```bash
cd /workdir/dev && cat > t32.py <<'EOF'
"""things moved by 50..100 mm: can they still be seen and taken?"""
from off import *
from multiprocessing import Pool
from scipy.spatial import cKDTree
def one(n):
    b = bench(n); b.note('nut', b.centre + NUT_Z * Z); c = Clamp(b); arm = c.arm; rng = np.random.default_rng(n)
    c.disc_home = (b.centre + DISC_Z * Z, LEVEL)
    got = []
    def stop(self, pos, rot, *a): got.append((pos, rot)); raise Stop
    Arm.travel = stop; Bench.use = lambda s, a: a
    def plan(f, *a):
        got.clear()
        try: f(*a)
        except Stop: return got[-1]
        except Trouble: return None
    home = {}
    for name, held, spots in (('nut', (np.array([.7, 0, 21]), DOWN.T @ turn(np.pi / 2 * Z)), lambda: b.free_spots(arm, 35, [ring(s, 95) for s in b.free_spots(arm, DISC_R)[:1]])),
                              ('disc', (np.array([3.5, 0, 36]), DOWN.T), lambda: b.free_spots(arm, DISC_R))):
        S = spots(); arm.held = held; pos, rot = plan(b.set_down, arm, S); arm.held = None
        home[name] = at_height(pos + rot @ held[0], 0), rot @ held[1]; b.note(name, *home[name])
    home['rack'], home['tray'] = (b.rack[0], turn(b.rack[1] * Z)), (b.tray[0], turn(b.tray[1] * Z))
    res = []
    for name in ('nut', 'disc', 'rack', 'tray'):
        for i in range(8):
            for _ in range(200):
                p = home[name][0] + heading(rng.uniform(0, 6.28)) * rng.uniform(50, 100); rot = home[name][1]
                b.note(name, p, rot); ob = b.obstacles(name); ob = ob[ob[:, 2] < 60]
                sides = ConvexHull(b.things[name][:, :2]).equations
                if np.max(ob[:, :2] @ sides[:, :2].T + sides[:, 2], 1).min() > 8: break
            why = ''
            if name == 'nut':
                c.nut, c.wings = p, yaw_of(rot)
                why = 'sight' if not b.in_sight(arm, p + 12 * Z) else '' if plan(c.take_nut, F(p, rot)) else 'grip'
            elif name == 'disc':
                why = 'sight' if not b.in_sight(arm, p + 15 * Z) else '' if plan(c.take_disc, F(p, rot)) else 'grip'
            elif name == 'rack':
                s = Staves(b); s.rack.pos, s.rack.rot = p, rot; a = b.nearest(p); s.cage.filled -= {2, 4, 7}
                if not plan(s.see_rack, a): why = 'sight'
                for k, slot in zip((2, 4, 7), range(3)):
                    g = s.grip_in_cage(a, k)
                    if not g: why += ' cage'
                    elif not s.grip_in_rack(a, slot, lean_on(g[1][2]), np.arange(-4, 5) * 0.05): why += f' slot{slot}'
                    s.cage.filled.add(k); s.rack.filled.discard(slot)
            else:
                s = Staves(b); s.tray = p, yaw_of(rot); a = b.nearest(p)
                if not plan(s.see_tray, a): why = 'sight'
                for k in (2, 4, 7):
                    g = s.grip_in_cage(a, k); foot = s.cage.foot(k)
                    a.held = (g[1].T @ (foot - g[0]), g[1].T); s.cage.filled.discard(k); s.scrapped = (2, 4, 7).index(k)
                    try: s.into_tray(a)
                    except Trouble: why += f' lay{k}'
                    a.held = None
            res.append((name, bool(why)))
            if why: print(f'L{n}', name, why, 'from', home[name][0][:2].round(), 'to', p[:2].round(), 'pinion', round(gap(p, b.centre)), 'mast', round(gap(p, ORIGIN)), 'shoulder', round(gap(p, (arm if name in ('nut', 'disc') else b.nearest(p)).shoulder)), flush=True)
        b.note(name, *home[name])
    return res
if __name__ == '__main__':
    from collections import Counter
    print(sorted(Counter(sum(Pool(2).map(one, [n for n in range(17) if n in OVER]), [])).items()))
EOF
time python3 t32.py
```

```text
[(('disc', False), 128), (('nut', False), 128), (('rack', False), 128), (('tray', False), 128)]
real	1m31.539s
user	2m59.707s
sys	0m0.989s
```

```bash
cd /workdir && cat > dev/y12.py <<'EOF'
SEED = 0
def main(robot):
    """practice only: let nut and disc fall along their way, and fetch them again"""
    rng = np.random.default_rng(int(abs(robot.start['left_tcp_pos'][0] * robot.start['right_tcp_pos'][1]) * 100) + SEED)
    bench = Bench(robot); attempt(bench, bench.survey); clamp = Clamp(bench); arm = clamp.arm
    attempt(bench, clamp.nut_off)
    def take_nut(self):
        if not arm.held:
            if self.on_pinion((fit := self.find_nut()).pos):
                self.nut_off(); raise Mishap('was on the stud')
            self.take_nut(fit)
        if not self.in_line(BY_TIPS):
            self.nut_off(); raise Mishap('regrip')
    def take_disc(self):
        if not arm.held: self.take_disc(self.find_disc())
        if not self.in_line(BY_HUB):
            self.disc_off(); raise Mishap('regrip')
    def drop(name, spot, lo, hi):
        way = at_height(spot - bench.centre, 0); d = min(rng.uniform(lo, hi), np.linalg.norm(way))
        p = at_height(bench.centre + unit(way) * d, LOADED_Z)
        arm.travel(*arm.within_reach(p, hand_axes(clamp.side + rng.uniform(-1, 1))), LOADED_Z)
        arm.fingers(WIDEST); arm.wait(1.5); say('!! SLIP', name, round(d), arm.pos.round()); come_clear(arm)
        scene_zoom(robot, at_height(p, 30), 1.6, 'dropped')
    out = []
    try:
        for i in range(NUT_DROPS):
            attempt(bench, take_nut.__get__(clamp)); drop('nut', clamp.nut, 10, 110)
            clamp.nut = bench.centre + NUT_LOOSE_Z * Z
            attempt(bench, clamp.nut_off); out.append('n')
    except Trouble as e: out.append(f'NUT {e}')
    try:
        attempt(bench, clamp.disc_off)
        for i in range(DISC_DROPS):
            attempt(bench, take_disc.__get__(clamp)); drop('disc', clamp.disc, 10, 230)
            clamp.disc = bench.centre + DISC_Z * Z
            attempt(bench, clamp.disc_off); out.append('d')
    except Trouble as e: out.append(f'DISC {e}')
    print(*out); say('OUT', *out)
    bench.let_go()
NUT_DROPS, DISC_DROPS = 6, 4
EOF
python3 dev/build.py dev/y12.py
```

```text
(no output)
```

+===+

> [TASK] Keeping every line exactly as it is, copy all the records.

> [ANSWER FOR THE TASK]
```bash
cd /workdir/dev && cat > t32.py <<'EOF'
"""things moved by 50..100 mm: can they still be seen and taken?"""
from off import *
from multiprocessing import Pool
from scipy.spatial import cKDTree
def one(n):
    b = bench(n); b.note('nut', b.centre + NUT_Z * Z); c = Clamp(b); arm = c.arm; rng = np.random.default_rng(n)
    c.disc_home = (b.centre + DISC_Z * Z, LEVEL)
    got = []
    def stop(self, pos, rot, *a): got.append((pos, rot)); raise Stop
    Arm.travel = stop; Bench.use = lambda s, a: a
    def plan(f, *a):
        got.clear()
        try: f(*a)
        except Stop: return got[-1]
        except Trouble: return None
    home = {}
    for name, held, spots in (('nut', (np.array([.7, 0, 21]), DOWN.T @ turn(np.pi / 2 * Z)), lambda: b.free_spots(arm, 35, [ring(s, 95) for s in b.free_spots(arm, DISC_R)[:1]])),
                              ('disc', (np.array([3.5, 0, 36]), DOWN.T), lambda: b.free_spots(arm, DISC_R))):
        S = spots(); arm.held = held; pos, rot = plan(b.set_down, arm, S); arm.held = None
        home[name] = at_height(pos + rot @ held[0], 0), rot @ held[1]; b.note(name, *home[name])
    home['rack'], home['tray'] = (b.rack[0], turn(b.rack[1] * Z)), (b.tray[0], turn(b.tray[1] * Z))
    res = []
    for name in ('nut', 'disc', 'rack', 'tray'):
        for i in range(8):
            for _ in range(200):
                p = home[name][0] + heading(rng.uniform(0, 6.28)) * rng.uniform(50, 100); rot = home[name][1]
                b.note(name, p, rot); ob = b.obstacles(name); ob = ob[ob[:, 2] < 60]
                sides = ConvexHull(b.things[name][:, :2]).equations
                if np.max(ob[:, :2] @ sides[:, :2].T + sides[:, 2], 1).min() > 8: break
            why = ''
            if name == 'nut':
                c.nut, c.wings = p, yaw_of(rot)
                why = 'sight' if not b.in_sight(arm, p + 12 * Z) else '' if plan(c.take_nut, F(p, rot)) else 'grip'
            elif name == 'disc':
                why = 'sight' if not b.in_sight(arm, p + 15 * Z) else '' if plan(c.take_disc, F(p, rot)) else 'grip'
            elif name == 'rack':
                s = Staves(b); s.rack.pos, s.rack.rot = p, rot; a = b.nearest(p); s.cage.filled -= {2, 4, 7}
                if not plan(s.see_rack, a): why = 'sight'
                for k, slot in zip((2, 4, 7), range(3)):
                    g = s.grip_in_cage(a, k)
                    if not g: why += ' cage'
                    elif not s.grip_in_rack(a, slot, lean_on(g[1][2]), np.arange(-4, 5) * 0.05): why += f' slot{slot}'
                    s.cage.filled.add(k); s.rack.filled.discard(slot)
            else:
                s = Staves(b); s.tray = p, yaw_of(rot); a = b.nearest(p)
                if not plan(s.see_tray, a): why = 'sight'
                for k in (2, 4, 7):
                    g = s.grip_in_cage(a, k); foot = s.cage.foot(k)
                    a.held = (g[1].T @ (foot - g[0]), g[1].T); s.cage.filled.discard(k); s.scrapped = (2, 4, 7).index(k)
                    try: s.into_tray(a)
                    except Trouble: why += f' lay{k}'
                    a.held = None
            res.append((name, bool(why)))
            if why: print(f'L{n}', name, why, 'from', home[name][0][:2].round(), 'to', p[:2].round(), 'pinion', round(gap(p, b.centre)), 'mast', round(gap(p, ORIGIN)), 'shoulder', round(gap(p, (arm if name in ('nut', 'disc') else b.nearest(p)).shoulder)), flush=True)
        b.note(name, *home[name])
    return res
if __name__ == '__main__':
    from collections import Counter
    print(sorted(Counter(sum(Pool(2).map(one, [n for n in range(17) if n in OVER]), [])).items()))
EOF
time python3 t32.py
```

```text
[(('disc', False), 128), (('nut', False), 128), (('rack', False), 128), (('tray', False), 128)]
real	1m31.539s
user	2m59.707s
sys	0m0.989s
```

```bash
cd /workdir && cat > dev/y12.py <<'EOF'
SEED = 0
def main(robot):
    """practice only: let nut and disc fall along their way, and fetch them again"""
    rng = np.random.default_rng(int(abs(robot.start['left_tcp_pos'][0] * robot.start['right_tcp_pos'][1]) * 100) + SEED)
    bench = Bench(robot); attempt(bench, bench.survey); clamp = Clamp(bench); arm = clamp.arm
    attempt(bench, clamp.nut_off)
    def take_nut(self):
        if not arm.held:
            if self.on_pinion((fit := self.find_nut()).pos):
                self.nut_off(); raise Mishap('was on the stud')
            self.take_nut(fit)
        if not self.in_line(BY_TIPS):
            self.nut_off(); raise Mishap('regrip')
    def take_disc(self):
        if not arm.held: self.take_disc(self.find_disc())
        if not self.in_line(BY_HUB):
            self.disc_off(); raise Mishap('regrip')
    def drop(name, spot, lo, hi):
        way = at_height(spot - bench.centre, 0); d = min(rng.uniform(lo, hi), np.linalg.norm(way))
        p = at_height(bench.centre + unit(way) * d, LOADED_Z)
        arm.travel(*arm.within_reach(p, hand_axes(clamp.side + rng.uniform(-1, 1))), LOADED_Z)
        arm.fingers(WIDEST); arm.wait(1.5); say('!! SLIP', name, round(d), arm.pos.round()); come_clear(arm)
        scene_zoom(robot, at_height(p, 30), 1.6, 'dropped')
    out = []
    try:
        for i in range(NUT_DROPS):
            attempt(bench, take_nut.__get__(clamp)); drop('nut', clamp.nut, 10, 110)
            clamp.nut = bench.centre + NUT_LOOSE_Z * Z
            attempt(bench, clamp.nut_off); out.append('n')
    except Trouble as e: out.append(f'NUT {e}')
    try:
        attempt(bench, clamp.disc_off)
        for i in range(DISC_DROPS):
            attempt(bench, take_disc.__get__(clamp)); drop('disc', clamp.disc, 10, 230)
            clamp.disc = bench.centre + DISC_Z * Z
            attempt(bench, clamp.disc_off); out.append('d')
    except Trouble as e: out.append(f'DISC {e}')
    print(*out); say('OUT', *out)
    bench.let_go()
NUT_DROPS, DISC_DROPS = 6, 4
EOF
python3 dev/build.py dev/y12.py
```

```text
(no output)
```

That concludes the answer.